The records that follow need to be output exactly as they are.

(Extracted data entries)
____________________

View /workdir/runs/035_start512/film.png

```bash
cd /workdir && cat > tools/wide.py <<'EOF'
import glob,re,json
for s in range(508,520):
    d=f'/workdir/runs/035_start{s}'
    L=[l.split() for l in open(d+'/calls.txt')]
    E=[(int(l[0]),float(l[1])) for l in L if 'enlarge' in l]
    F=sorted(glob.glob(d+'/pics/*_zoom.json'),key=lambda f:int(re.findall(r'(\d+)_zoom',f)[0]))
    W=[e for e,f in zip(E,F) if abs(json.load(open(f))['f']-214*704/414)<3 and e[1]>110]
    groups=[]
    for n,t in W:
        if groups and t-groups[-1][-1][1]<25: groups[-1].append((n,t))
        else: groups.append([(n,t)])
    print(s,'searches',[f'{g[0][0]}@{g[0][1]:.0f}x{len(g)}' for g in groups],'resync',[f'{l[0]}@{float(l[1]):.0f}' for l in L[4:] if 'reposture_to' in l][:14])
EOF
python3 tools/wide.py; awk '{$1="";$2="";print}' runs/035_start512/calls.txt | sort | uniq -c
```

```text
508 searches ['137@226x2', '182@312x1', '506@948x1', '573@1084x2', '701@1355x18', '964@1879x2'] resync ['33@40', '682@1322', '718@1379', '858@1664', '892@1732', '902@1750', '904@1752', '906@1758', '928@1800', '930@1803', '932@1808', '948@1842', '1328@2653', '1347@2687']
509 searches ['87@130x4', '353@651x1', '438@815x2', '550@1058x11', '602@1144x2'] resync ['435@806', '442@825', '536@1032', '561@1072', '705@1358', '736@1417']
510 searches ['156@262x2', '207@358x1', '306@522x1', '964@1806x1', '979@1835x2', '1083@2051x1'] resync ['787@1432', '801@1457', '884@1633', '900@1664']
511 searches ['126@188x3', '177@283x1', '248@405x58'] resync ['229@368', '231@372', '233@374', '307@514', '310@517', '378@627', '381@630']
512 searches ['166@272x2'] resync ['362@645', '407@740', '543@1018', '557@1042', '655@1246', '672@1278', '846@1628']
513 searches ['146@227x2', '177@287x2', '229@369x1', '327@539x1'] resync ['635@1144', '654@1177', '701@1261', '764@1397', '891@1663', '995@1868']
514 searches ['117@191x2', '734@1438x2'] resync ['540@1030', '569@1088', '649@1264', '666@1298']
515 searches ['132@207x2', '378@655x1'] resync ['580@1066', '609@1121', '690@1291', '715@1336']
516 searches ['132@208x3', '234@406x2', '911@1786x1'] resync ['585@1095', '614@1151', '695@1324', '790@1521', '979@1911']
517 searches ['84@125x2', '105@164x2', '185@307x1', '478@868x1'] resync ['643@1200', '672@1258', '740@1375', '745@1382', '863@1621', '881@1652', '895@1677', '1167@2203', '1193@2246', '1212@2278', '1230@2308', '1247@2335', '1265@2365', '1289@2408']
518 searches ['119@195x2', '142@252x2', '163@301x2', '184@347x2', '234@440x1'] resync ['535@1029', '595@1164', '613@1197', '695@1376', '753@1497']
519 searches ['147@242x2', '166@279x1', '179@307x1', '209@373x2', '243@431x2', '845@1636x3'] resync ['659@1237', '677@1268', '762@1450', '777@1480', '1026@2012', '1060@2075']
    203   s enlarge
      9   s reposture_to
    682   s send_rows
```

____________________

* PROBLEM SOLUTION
View /workdir/runs/035_start512/film.png

```bash
cd /workdir && cat > tools/wide.py <<'EOF'
import glob,re,json
for s in range(508,520):
    d=f'/workdir/runs/035_start{s}'
    L=[l.split() for l in open(d+'/calls.txt')]
    E=[(int(l[0]),float(l[1])) for l in L if 'enlarge' in l]
    F=sorted(glob.glob(d+'/pics/*_zoom.json'),key=lambda f:int(re.findall(r'(\d+)_zoom',f)[0]))
    W=[e for e,f in zip(E,F) if abs(json.load(open(f))['f']-214*704/414)<3 and e[1]>110]
    groups=[]
    for n,t in W:
        if groups and t-groups[-1][-1][1]<25: groups[-1].append((n,t))
        else: groups.append([(n,t)])
    print(s,'searches',[f'{g[0][0]}@{g[0][1]:.0f}x{len(g)}' for g in groups],'resync',[f'{l[0]}@{float(l[1]):.0f}' for l in L[4:] if 'reposture_to' in l][:14])
EOF
python3 tools/wide.py; awk '{$1="";$2="";print}' runs/035_start512/calls.txt | sort | uniq -c
```

```text
508 searches ['137@226x2', '182@312x1', '506@948x1', '573@1084x2', '701@1355x18', '964@1879x2'] resync ['33@40', '682@1322', '718@1379', '858@1664', '892@1732', '902@1750', '904@1752', '906@1758', '928@1800', '930@1803', '932@1808', '948@1842', '1328@2653', '1347@2687']
509 searches ['87@130x4', '353@651x1', '438@815x2', '550@1058x11', '602@1144x2'] resync ['435@806', '442@825', '536@1032', '561@1072', '705@1358', '736@1417']
510 searches ['156@262x2', '207@358x1', '306@522x1', '964@1806x1', '979@1835x2', '1083@2051x1'] resync ['787@1432', '801@1457', '884@1633', '900@1664']
511 searches ['126@188x3', '177@283x1', '248@405x58'] resync ['229@368', '231@372', '233@374', '307@514', '310@517', '378@627', '381@630']
512 searches ['166@272x2'] resync ['362@645', '407@740', '543@1018', '557@1042', '655@1246', '672@1278', '846@1628']
513 searches ['146@227x2', '177@287x2', '229@369x1', '327@539x1'] resync ['635@1144', '654@1177', '701@1261', '764@1397', '891@1663', '995@1868']
514 searches ['117@191x2', '734@1438x2'] resync ['540@1030', '569@1088', '649@1264', '666@1298']
515 searches ['132@207x2', '378@655x1'] resync ['580@1066', '609@1121', '690@1291', '715@1336']
516 searches ['132@208x3', '234@406x2', '911@1786x1'] resync ['585@1095', '614@1151', '695@1324', '790@1521', '979@1911']
517 searches ['84@125x2', '105@164x2', '185@307x1', '478@868x1'] resync ['643@1200', '672@1258', '740@1375', '745@1382', '863@1621', '881@1652', '895@1677', '1167@2203', '1193@2246', '1212@2278', '1230@2308', '1247@2335', '1265@2365', '1289@2408']
518 searches ['119@195x2', '142@252x2', '163@301x2', '184@347x2', '234@440x1'] resync ['535@1029', '595@1164', '613@1197', '695@1376', '753@1497']
519 searches ['147@242x2', '166@279x1', '179@307x1', '209@373x2', '243@431x2', '845@1636x3'] resync ['659@1237', '677@1268', '762@1450', '777@1480', '1026@2012', '1060@2075']
    203   s enlarge
      9   s reposture_to
    682   s send_rows
```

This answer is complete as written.